At this stage in the project you have built a model (or models) that appears to have high quality, from a data analysis perspective. Before proceeding to final deployment of the model, it is important to more thoroughly evaluate the model, and review the steps executed to construct the model, to be certain it properly achieves the business objectives. A key objective is to determine if there is some important business issue that has not been sufficiently considered. At the end of this phase, a decision on the use of the data mining results should be reached.
Creation of the model is generally not the end of the project. Even if the purpose of the model is to increase knowledge of the data, the knowledge gained will need to be organized and presented in a way that the customer can use it. Depending on the requirements, the deployment phase can be as simple as generating a report or as complex as implementing a repeatable data scoring (e.g. segment allocation) or data mining process. In many cases it will be the customer, not the data analyst, who will carry out the deployment steps. Even if the analyst deploys the model it is important for the customer to understand up front the actions which will need to be carried out in order to actually make use of the created models.
Bravo! Properly understood, analytics is not just cross tabs, visualization or programming, or even fancy statistical techniques. It is a process intended to enhance decision-making. The first step listed above, Business Understanding, is often the most demanding and, along with Data Understanding and Data Preparation, can absorb the bulk of a project’s time and energy. CRISP-DM was not developed specifically for marketing research but is applicable to our business and drives home the point that analytics is a multifaceted, iterative process which involves more than narrow technical skills…or the ability to use a mouse. Serious errors can occur anywhere, anytime and even simple mistakes can have important consequences.

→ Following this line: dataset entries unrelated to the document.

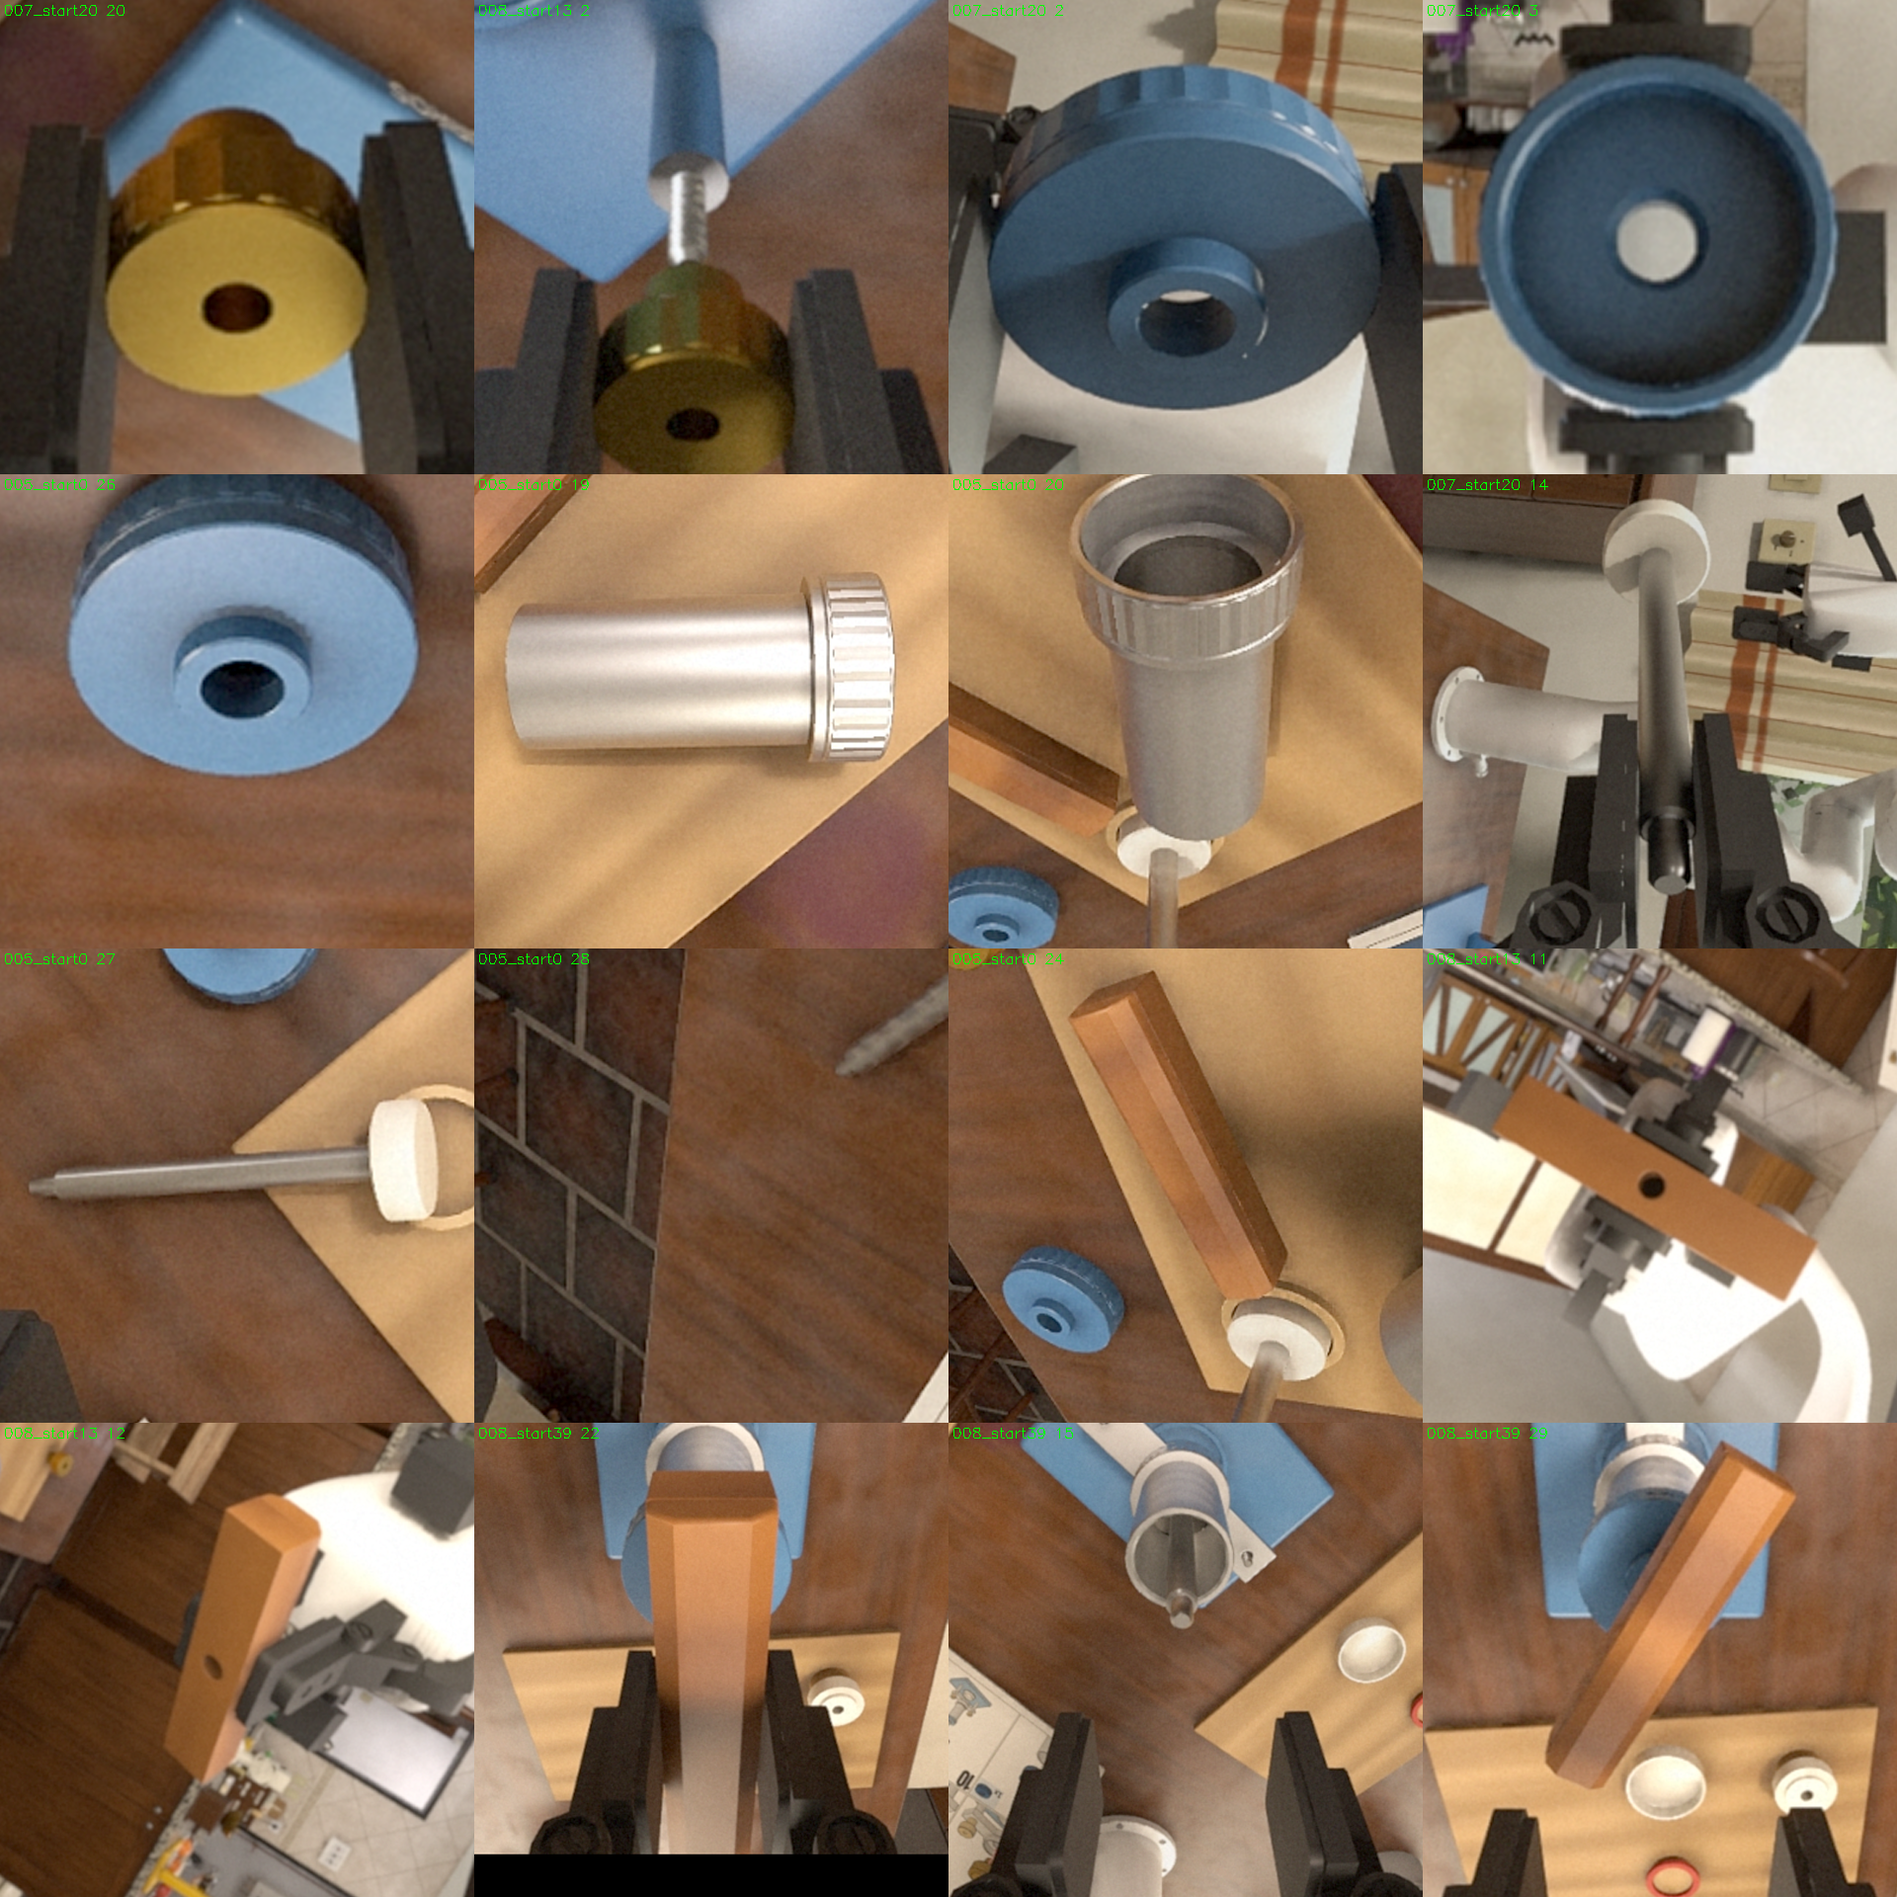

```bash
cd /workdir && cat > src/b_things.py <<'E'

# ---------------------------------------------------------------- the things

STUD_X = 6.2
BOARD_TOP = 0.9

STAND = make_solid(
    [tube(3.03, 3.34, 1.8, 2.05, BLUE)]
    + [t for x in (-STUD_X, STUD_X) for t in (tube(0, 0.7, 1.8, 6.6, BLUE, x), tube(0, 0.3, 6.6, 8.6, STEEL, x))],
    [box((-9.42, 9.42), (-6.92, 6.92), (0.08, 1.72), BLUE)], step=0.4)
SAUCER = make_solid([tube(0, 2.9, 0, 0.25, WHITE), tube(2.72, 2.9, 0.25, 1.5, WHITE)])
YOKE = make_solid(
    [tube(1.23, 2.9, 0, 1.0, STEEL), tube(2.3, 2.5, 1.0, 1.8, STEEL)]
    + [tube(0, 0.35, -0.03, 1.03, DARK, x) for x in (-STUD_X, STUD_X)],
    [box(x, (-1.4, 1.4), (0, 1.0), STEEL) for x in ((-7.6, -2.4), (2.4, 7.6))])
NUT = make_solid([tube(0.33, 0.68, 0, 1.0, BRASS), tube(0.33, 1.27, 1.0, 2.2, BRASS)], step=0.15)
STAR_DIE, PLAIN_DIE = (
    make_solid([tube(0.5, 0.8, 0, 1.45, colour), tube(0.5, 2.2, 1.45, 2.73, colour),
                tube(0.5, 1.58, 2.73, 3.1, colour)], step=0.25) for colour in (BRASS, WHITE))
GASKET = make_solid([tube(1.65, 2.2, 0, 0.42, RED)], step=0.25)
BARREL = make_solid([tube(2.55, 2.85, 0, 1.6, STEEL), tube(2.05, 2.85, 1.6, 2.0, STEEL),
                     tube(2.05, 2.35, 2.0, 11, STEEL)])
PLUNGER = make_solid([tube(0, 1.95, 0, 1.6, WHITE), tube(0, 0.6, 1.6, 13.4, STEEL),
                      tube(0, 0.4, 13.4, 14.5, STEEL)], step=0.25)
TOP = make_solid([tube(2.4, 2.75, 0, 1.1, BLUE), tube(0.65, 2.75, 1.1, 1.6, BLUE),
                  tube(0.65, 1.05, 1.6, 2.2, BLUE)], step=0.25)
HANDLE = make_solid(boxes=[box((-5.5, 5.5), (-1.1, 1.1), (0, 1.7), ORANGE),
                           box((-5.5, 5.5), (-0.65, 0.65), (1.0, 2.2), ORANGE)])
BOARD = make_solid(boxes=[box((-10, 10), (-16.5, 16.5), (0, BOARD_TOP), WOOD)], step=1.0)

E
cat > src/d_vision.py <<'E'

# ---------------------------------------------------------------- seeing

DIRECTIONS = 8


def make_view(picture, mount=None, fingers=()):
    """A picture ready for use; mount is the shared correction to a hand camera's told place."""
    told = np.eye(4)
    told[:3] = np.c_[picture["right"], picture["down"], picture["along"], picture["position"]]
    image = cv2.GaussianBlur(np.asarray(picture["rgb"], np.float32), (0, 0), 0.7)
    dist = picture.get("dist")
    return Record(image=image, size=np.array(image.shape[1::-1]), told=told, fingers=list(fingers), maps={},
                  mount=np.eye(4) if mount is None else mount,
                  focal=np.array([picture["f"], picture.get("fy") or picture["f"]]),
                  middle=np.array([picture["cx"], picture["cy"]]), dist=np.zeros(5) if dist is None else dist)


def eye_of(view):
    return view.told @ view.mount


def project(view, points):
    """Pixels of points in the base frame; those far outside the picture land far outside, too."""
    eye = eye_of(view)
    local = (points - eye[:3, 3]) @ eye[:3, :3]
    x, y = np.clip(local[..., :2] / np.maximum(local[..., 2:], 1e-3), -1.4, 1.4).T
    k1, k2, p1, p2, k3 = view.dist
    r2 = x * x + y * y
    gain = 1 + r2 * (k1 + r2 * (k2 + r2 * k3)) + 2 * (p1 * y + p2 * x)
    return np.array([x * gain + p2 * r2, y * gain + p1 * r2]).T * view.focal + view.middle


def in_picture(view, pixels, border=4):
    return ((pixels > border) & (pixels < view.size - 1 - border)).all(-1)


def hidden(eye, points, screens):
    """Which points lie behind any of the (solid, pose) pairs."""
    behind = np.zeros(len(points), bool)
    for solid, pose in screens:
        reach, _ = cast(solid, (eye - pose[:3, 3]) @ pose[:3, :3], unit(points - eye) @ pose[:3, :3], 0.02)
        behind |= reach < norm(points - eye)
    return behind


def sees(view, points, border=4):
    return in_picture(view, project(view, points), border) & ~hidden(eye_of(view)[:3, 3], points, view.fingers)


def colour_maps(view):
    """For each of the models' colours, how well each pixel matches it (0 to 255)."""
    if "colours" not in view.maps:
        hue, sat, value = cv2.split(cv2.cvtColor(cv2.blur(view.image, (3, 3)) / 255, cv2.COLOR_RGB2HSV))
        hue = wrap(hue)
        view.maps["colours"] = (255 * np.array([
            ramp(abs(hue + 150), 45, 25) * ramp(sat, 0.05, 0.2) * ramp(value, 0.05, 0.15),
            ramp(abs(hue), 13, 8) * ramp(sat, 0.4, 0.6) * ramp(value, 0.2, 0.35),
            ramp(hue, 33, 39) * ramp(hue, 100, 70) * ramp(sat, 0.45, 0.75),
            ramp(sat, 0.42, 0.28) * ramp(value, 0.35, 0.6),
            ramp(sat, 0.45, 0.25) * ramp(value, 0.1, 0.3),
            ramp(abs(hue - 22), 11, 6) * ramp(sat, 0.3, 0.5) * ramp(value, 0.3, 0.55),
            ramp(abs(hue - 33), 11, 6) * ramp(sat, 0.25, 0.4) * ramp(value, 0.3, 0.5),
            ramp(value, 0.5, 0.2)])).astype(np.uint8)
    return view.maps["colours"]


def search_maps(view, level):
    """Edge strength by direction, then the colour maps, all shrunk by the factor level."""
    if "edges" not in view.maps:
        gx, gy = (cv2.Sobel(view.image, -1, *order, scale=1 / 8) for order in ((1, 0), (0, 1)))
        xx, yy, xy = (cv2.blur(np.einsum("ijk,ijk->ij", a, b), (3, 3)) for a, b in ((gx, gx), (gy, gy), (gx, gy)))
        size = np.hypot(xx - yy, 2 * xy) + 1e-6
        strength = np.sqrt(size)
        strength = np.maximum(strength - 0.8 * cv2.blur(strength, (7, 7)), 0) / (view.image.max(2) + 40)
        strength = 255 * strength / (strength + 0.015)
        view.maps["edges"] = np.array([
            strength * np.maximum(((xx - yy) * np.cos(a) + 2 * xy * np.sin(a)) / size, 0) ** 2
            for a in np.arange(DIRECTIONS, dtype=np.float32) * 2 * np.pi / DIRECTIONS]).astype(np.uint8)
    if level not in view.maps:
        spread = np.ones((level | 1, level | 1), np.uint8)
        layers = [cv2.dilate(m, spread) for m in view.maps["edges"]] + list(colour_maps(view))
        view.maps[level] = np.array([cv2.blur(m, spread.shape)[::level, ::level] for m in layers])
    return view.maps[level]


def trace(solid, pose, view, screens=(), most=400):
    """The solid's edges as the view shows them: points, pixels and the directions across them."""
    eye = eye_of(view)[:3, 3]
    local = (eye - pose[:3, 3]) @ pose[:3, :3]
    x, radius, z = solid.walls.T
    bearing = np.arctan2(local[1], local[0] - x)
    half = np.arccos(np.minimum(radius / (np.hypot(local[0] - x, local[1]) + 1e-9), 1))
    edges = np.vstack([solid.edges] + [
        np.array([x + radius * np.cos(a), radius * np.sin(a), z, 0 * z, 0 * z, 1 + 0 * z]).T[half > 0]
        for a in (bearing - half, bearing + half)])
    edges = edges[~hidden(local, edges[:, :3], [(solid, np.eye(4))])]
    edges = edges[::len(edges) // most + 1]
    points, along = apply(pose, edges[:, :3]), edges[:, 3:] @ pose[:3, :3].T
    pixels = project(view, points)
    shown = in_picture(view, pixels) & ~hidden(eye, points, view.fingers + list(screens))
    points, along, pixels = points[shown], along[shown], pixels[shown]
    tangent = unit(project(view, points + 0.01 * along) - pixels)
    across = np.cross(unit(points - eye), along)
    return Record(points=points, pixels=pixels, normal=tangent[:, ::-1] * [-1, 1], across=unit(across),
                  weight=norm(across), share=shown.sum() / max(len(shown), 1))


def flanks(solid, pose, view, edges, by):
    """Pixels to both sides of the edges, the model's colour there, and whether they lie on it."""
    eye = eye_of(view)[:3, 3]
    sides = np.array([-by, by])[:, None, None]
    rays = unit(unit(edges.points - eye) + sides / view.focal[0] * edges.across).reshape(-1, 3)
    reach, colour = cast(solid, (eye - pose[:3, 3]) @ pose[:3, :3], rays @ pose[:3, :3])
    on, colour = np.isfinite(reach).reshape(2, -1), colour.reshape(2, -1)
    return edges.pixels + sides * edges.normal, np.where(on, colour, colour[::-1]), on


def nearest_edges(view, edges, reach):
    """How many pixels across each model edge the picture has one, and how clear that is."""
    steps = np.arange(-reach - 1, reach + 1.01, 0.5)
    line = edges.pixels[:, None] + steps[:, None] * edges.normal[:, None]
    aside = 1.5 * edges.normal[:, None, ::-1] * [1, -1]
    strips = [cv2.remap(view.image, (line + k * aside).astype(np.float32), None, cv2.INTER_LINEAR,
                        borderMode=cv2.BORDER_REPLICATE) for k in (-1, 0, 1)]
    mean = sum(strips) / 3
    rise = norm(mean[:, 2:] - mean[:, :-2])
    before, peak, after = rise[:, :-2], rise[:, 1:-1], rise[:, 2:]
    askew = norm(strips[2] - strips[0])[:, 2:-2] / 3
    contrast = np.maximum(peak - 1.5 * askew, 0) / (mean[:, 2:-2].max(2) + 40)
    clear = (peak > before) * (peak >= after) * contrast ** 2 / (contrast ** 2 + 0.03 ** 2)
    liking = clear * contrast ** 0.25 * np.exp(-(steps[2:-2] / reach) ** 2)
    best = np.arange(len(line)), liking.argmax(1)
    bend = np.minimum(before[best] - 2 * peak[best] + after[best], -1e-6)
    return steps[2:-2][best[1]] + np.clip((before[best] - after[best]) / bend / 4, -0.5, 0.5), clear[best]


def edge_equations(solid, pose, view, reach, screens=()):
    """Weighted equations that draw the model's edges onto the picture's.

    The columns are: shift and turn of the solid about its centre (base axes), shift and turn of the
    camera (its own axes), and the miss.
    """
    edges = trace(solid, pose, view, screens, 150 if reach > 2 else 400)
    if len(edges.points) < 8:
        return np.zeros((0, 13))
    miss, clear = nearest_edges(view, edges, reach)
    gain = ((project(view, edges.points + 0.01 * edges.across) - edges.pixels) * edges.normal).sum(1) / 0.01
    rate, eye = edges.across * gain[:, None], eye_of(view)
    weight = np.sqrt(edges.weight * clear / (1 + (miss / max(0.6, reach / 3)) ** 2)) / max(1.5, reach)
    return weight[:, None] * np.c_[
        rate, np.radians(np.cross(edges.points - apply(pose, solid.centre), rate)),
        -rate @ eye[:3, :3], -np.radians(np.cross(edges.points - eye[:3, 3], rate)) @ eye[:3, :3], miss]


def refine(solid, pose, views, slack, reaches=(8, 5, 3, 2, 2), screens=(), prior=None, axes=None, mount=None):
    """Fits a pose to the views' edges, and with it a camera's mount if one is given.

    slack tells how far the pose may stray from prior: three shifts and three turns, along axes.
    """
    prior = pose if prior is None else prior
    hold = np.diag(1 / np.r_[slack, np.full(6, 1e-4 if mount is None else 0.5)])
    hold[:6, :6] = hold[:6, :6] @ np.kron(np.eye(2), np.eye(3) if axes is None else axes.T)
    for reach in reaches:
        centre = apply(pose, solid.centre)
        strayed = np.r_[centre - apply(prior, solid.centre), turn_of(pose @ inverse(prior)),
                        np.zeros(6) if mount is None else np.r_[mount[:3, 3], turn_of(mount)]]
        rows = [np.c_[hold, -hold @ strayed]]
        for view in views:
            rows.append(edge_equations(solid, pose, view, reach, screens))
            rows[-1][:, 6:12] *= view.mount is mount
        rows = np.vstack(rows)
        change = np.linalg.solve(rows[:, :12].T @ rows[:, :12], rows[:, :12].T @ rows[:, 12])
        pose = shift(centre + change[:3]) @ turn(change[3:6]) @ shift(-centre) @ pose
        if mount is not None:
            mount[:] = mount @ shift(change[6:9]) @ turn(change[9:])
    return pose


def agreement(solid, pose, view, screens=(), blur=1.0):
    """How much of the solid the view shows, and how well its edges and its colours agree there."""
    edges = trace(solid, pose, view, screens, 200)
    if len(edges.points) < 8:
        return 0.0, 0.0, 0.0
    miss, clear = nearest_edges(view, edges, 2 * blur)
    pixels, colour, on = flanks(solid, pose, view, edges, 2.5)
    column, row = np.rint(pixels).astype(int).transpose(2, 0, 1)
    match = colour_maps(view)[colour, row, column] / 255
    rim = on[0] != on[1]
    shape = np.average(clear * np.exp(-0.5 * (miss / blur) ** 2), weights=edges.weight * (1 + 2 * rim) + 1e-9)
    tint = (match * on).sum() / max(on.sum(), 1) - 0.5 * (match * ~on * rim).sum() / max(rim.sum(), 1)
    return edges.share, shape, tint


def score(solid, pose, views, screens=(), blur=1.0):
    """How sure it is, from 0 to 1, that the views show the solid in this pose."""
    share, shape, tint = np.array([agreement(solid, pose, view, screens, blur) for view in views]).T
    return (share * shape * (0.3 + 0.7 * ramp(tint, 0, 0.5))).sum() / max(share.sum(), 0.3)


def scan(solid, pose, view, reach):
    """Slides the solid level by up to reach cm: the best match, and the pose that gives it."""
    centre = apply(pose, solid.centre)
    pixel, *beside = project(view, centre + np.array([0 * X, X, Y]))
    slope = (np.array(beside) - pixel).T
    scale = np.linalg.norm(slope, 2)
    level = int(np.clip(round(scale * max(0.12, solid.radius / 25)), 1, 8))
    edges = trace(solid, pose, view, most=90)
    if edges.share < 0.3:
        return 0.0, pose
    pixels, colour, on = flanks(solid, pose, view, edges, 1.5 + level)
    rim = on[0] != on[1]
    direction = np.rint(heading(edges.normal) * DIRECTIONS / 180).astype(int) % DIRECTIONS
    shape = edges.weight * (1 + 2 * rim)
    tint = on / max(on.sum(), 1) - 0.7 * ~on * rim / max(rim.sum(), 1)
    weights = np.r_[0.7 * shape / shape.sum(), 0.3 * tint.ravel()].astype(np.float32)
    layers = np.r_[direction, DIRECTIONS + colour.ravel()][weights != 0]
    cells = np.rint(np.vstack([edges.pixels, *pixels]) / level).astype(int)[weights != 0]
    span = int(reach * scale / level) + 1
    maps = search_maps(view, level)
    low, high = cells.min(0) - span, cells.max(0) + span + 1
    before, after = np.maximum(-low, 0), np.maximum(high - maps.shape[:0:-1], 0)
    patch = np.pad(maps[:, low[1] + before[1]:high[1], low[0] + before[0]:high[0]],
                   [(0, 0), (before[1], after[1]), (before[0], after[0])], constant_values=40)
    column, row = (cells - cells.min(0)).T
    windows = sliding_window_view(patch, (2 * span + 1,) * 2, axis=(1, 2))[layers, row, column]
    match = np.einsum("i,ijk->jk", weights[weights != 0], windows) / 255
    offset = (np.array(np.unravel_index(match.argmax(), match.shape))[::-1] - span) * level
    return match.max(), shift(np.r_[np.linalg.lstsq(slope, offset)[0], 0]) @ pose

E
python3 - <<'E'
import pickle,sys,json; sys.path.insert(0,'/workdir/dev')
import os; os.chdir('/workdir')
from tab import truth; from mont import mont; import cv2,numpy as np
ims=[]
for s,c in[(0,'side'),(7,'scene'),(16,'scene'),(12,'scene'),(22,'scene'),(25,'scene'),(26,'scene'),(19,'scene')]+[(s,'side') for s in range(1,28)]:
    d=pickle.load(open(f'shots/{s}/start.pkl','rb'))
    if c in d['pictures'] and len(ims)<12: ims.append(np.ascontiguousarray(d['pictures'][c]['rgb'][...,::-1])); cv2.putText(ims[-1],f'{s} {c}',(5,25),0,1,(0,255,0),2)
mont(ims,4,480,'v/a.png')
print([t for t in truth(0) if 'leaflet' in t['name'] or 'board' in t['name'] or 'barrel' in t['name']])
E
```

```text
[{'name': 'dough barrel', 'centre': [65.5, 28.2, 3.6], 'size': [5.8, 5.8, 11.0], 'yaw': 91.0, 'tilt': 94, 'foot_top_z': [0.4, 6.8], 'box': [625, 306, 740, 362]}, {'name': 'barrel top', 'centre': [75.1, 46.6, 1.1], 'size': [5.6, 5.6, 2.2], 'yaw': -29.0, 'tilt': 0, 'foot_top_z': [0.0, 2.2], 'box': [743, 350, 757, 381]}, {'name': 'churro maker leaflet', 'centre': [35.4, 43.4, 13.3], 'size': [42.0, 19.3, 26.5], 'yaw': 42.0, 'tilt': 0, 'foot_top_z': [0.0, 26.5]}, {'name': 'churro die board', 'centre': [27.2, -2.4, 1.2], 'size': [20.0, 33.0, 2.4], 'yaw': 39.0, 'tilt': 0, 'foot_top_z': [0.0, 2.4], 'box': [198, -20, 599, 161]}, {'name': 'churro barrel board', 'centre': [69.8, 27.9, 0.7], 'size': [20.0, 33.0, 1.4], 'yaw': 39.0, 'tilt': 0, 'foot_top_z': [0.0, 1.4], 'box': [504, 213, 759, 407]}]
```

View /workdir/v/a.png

So, the next time someone even suggests that analytics is easy, I’d advise you to be on guard. It just ain’t so.
1 Some other reactions I have come across are that analytics is “too complicated,” or that isn’t needed or that it doesn’t work.
2 For a brief summary of CRISP-DM see Wikipedia: http://en.wikipedia.org/wiki/Cross_Industry_Standard_Process_for_Data_Mining. For a more in-depth look, see Data Mining Techniques: For Marketing, Sales, and Customer Relationship Management (Linoff and Berry), a popular, non-technical introduction to Data Mining and Predictive Analytics.